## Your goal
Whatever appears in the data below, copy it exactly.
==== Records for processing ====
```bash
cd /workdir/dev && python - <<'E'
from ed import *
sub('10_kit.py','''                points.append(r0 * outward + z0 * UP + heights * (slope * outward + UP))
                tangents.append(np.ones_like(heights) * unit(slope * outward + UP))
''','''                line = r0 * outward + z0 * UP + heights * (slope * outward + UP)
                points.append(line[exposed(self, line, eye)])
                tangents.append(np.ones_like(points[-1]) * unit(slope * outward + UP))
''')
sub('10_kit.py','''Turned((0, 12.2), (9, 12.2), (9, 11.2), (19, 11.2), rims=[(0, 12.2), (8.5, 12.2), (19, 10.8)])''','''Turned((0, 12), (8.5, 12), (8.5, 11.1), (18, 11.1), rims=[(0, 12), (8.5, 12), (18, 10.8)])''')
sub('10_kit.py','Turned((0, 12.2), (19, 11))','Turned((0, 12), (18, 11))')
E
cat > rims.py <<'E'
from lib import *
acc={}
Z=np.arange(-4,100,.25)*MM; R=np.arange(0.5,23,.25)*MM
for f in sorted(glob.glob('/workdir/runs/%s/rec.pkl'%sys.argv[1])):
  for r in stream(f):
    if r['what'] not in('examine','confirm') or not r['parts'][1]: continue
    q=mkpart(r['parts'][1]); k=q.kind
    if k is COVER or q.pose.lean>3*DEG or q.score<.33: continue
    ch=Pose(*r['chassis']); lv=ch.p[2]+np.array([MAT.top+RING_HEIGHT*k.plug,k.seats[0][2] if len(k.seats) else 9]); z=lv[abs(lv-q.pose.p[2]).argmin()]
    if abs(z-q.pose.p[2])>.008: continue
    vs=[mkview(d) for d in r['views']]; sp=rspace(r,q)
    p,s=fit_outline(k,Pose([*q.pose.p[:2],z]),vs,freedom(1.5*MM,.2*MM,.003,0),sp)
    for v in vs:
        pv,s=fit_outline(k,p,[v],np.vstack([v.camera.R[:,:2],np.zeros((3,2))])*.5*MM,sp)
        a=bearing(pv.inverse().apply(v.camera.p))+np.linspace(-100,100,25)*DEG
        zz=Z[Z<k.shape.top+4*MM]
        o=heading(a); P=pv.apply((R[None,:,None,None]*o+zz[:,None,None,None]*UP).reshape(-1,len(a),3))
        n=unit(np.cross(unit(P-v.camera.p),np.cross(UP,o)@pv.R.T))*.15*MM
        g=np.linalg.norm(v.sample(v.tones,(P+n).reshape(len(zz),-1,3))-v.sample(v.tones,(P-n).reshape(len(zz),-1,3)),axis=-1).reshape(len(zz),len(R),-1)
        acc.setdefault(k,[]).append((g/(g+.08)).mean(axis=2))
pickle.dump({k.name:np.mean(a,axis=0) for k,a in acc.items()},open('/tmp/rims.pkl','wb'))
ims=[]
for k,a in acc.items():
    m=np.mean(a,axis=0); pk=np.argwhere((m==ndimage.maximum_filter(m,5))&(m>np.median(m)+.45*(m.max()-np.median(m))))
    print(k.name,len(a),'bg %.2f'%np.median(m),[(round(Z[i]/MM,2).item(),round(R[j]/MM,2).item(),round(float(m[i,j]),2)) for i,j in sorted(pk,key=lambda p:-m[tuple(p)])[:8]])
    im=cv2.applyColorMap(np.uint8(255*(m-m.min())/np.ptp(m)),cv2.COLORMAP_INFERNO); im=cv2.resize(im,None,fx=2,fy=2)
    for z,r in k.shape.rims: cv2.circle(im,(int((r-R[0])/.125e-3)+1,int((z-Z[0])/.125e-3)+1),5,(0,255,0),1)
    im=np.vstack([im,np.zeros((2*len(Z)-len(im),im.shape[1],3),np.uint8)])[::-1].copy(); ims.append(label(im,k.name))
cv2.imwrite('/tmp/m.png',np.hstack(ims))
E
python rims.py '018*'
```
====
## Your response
```bash
cd /workdir/dev && python - <<'E'
from ed import *
sub('10_kit.py','''                points.append(r0 * outward + z0 * UP + heights * (slope * outward + UP))
                tangents.append(np.ones_like(heights) * unit(slope * outward + UP))
''','''                line = r0 * outward + z0 * UP + heights * (slope * outward + UP)
                points.append(line[exposed(self, line, eye)])
                tangents.append(np.ones_like(points[-1]) * unit(slope * outward + UP))
''')
sub('10_kit.py','''Turned((0, 12.2), (9, 12.2), (9, 11.2), (19, 11.2), rims=[(0, 12.2), (8.5, 12.2), (19, 10.8)])''','''Turned((0, 12), (8.5, 12), (8.5, 11.1), (18, 11.1), rims=[(0, 12), (8.5, 12), (18, 10.8)])''')
sub('10_kit.py','Turned((0, 12.2), (19, 11))','Turned((0, 12), (18, 11))')
E
cat > rims.py <<'E'
from lib import *
acc={}
Z=np.arange(-4,100,.25)*MM; R=np.arange(0.5,23,.25)*MM
for f in sorted(glob.glob('/workdir/runs/%s/rec.pkl'%sys.argv[1])):
  for r in stream(f):
    if r['what'] not in('examine','confirm') or not r['parts'][1]: continue
    q=mkpart(r['parts'][1]); k=q.kind
    if k is COVER or q.pose.lean>3*DEG or q.score<.33: continue
    ch=Pose(*r['chassis']); lv=ch.p[2]+np.array([MAT.top+RING_HEIGHT*k.plug,k.seats[0][2] if len(k.seats) else 9]); z=lv[abs(lv-q.pose.p[2]).argmin()]
    if abs(z-q.pose.p[2])>.008: continue
    vs=[mkview(d) for d in r['views']]; sp=rspace(r,q)
    p,s=fit_outline(k,Pose([*q.pose.p[:2],z]),vs,freedom(1.5*MM,.2*MM,.003,0),sp)
    for v in vs:
        pv,s=fit_outline(k,p,[v],np.vstack([v.camera.R[:,:2],np.zeros((3,2))])*.5*MM,sp)
        a=bearing(pv.inverse().apply(v.camera.p))+np.linspace(-100,100,25)*DEG
        zz=Z[Z<k.shape.top+4*MM]
        o=heading(a); P=pv.apply((R[None,:,None,None]*o+zz[:,None,None,None]*UP).reshape(-1,len(a),3))
        n=unit(np.cross(unit(P-v.camera.p),np.cross(UP,o)@pv.R.T))*.15*MM
        g=np.linalg.norm(v.sample(v.tones,(P+n).reshape(len(zz),-1,3))-v.sample(v.tones,(P-n).reshape(len(zz),-1,3)),axis=-1).reshape(len(zz),len(R),-1)
        acc.setdefault(k,[]).append((g/(g+.08)).mean(axis=2))
pickle.dump({k.name:np.mean(a,axis=0) for k,a in acc.items()},open('/tmp/rims.pkl','wb'))
ims=[]
for k,a in acc.items():
    m=np.mean(a,axis=0); pk=np.argwhere((m==ndimage.maximum_filter(m,5))&(m>np.median(m)+.45*(m.max()-np.median(m))))
    print(k.name,len(a),'bg %.2f'%np.median(m),[(round(Z[i]/MM,2).item(),round(R[j]/MM,2).item(),round(float(m[i,j]),2)) for i,j in sorted(pk,key=lambda p:-m[tuple(p)])[:8]])
    im=cv2.applyColorMap(np.uint8(255*(m-m.min())/np.ptp(m)),cv2.COLORMAP_INFERNO); im=cv2.resize(im,None,fx=2,fy=2)
    for z,r in k.shape.rims: cv2.circle(im,(int((r-R[0])/.125e-3)+1,int((z-Z[0])/.125e-3)+1),5,(0,255,0),1)
    im=np.vstack([im,np.zeros((2*len(Z)-len(im),im.shape[1],3),np.uint8)])[::-1].copy(); ims.append(label(im,k.name))
cv2.imwrite('/tmp/m.png',np.hstack(ims))
E
python rims.py '018*'
```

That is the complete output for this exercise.